“You shall wind that this evening, sir. Well, she came here about three months ago with Captain Croix of the British army, and rumour hath it that he left a wife in England, and that this lady’s right to the royal name of Capet is still unchallenged. The story goes that she was born about eighteen years ago, on a French frigate bound for the West Indies, that her mother died, and that, there being no one else of that royal name on board, the Captain adopted her; but that a baby and a ship being more than he could manage, he presented the baby to a humble friend at Newport, by the name of Thompson, who brought her up virtuously, but without eradicating the spirit of the age, and one fine day she disappeared with Colonel Croix, and after a honeymoon which may have been spent in the neighbourhood of any church between here and Rhode Island, or of none, they arrived in New York, and took the finest lodgings in town.
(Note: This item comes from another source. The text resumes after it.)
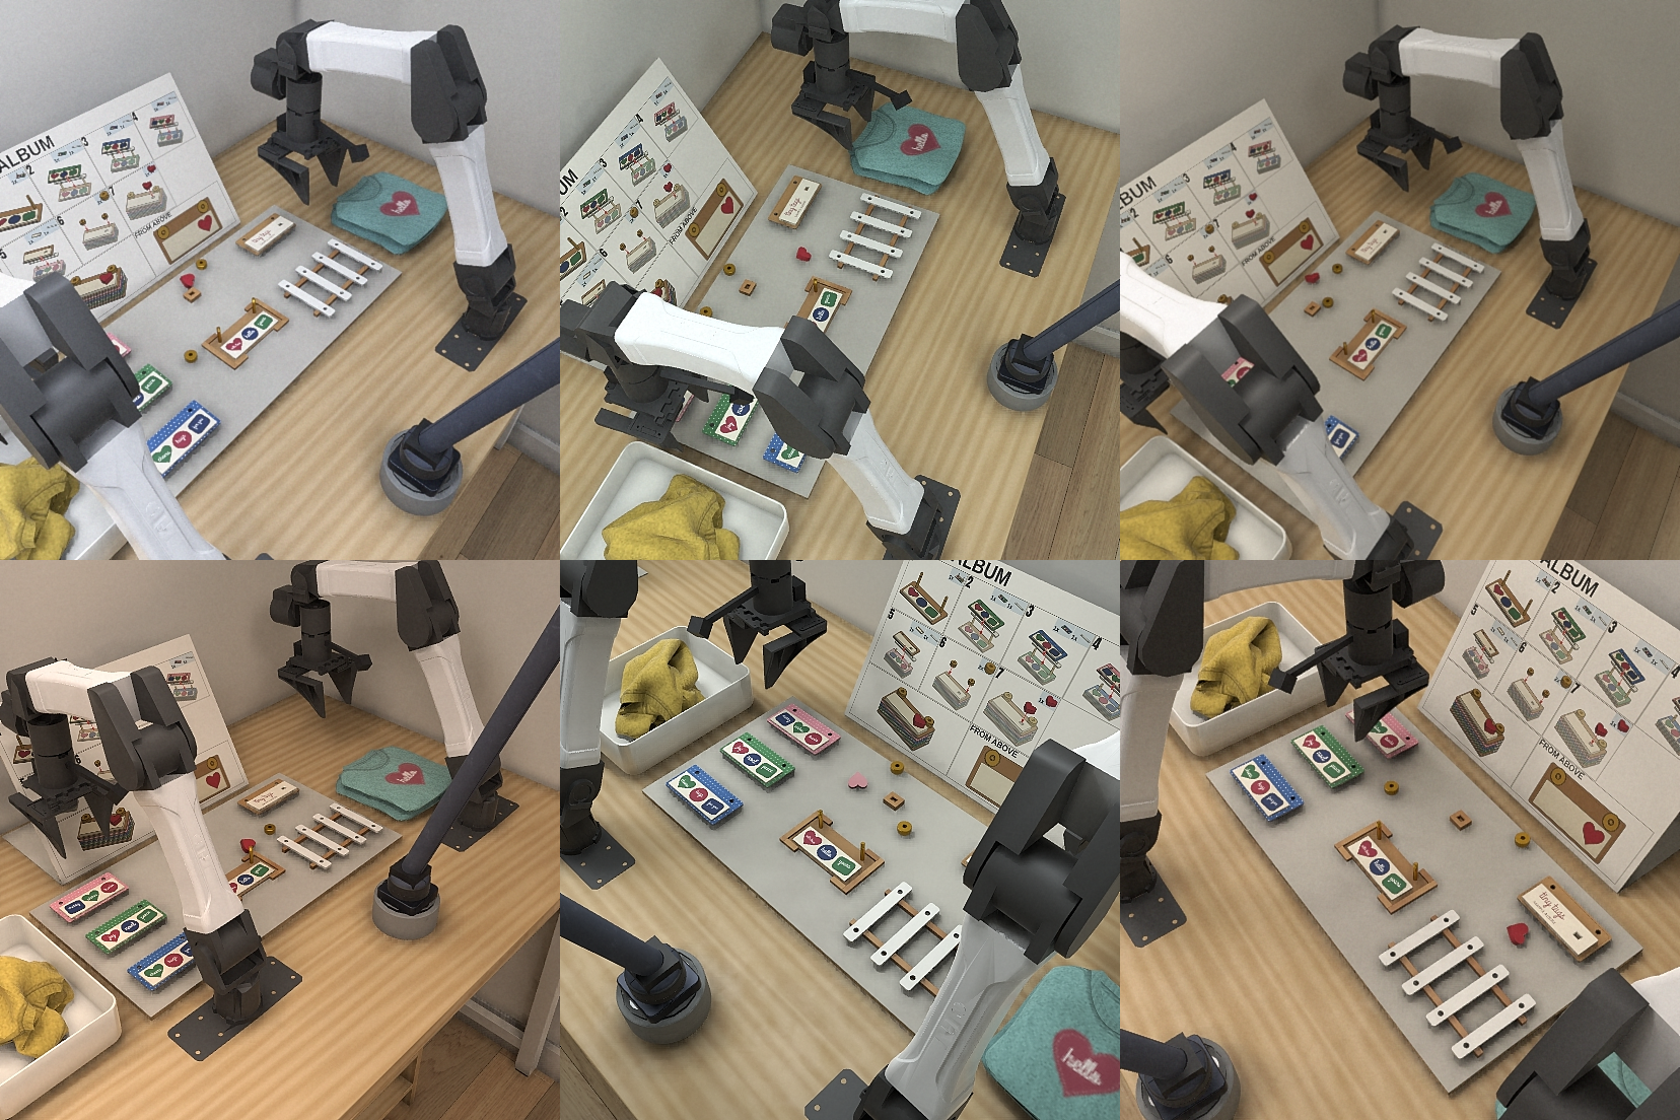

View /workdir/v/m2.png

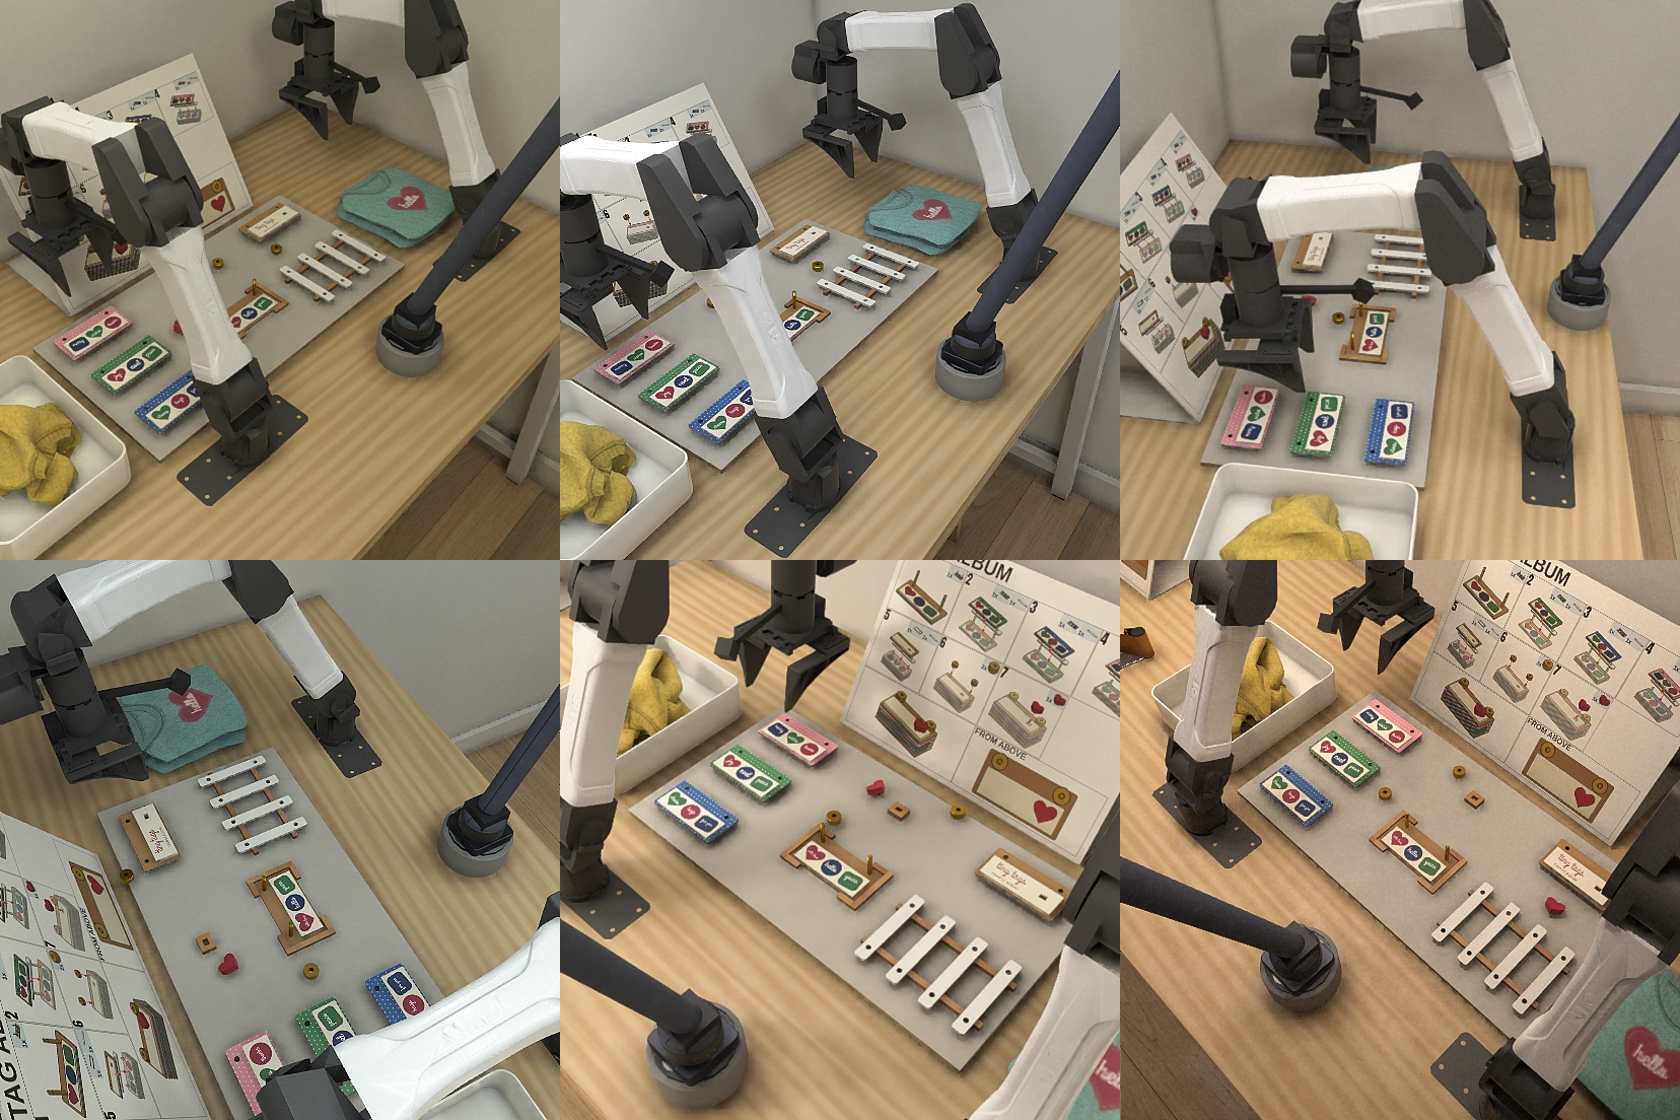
I suppose Dr. Franklin was a friend of her humble guardian, he is so philanthropic, and that he is willing to take my lady’s word that all is well—and perhaps it is. I feel myself quite vicious in repeating the vaguest sort of gossip—active, though. Who knows, if she had worn a wig, or an inch of powder, and employed the accepted architect for her tower, she would have passed without question? Another pillar for my argument, sir.”
“As it is, you are even willing to believe that she is a daughter of the house of France,” said Hamilton, with a hearty laugh. “Would that the world were as easily persuaded of what is good for it as of what tickles its pettiness. Shall you ask this daughter of the Capets to the house?”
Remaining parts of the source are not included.